Amrit Diggavi Seshadri


Abstract
With the size and cost of large transformer-based language models growing, recently, there has been interest in shortcut casting of early transformer hidden-representations to final-representations for cheaper model inference. In particular, shortcutting pre-trained transformers with linear transformations over early layers has been shown to improve precision in early inference. However, for large language models, even this becomes computationally expensive. In this work, we propose Narrow Jump to Conclusions (NJTC) and Normalized Narrow Jump to Conclusions (N-NJTC) - parameter efficient alternatives to standard linear shortcutting that reduces shortcut parameter count by over 97%. We show that N-NJTC reliably outperforms Identity shortcuts at early stages and offers stable precision from all transformer block levels for GPT-2-XL, Phi3-Mini and Llama2-7B transformer models, demonstrating the viability of more parameter efficient short-cutting approaches.
Anthology ID:
2024.findings-emnlp.298
Volume:
Findings of the Association for Computational Linguistics: EMNLP 2024
Month:
November
Year:
2024
Address:
Miami, Florida, USA
Editors:
Yaser Al-Onaizan, Mohit Bansal, Yun-Nung Chen
Venue:
Findings
SIG:
Publisher:
Association for Computational Linguistics
Note:
Pages:
5187–5192
Language:
URL:
https://preview.aclanthology.org/fix-sig-urls/2024.findings-emnlp.298/
DOI:
10.18653/v1/2024.findings-emnlp.298
Bibkey:
Cite (ACL):
Amrit Diggavi Seshadri. 2024. Normalized Narrow Jump To Conclusions: Normalized Narrow Shortcuts for Parameter Efficient Early Exit Transformer Prediction.

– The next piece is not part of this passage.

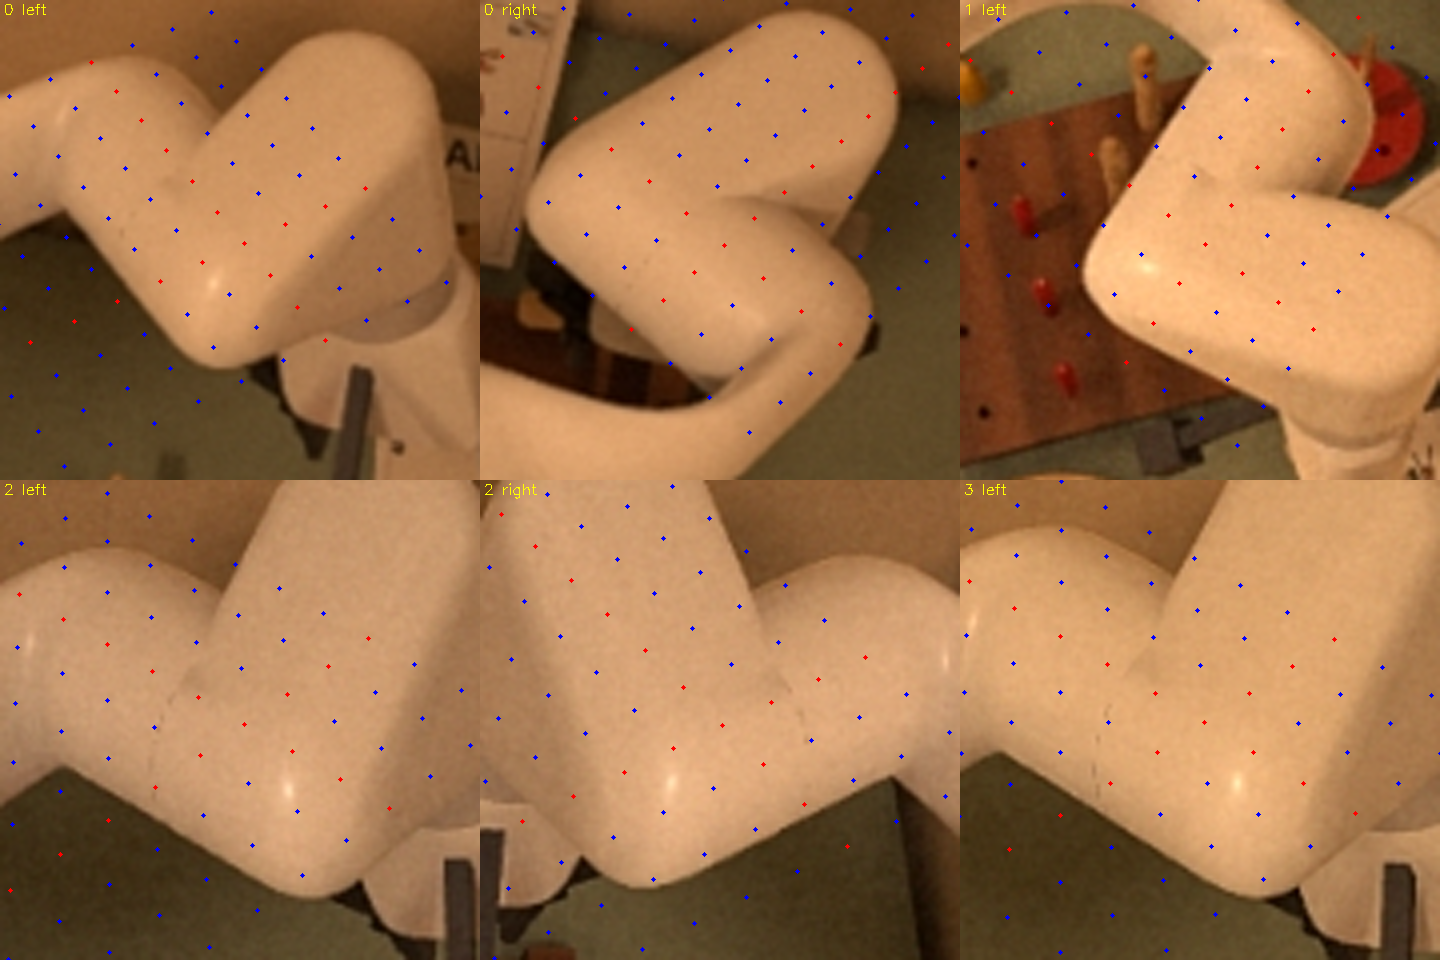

In Findings of the Association for Computational Linguistics: EMNLP 2024, pages 5187–5192, Miami, Florida, USA. Association for Computational Linguistics.
Cite (Informal):
Normalized Narrow Jump To Conclusions: Normalized Narrow Shortcuts for Parameter Efficient Early Exit Transformer Prediction (Seshadri, Findings 2024)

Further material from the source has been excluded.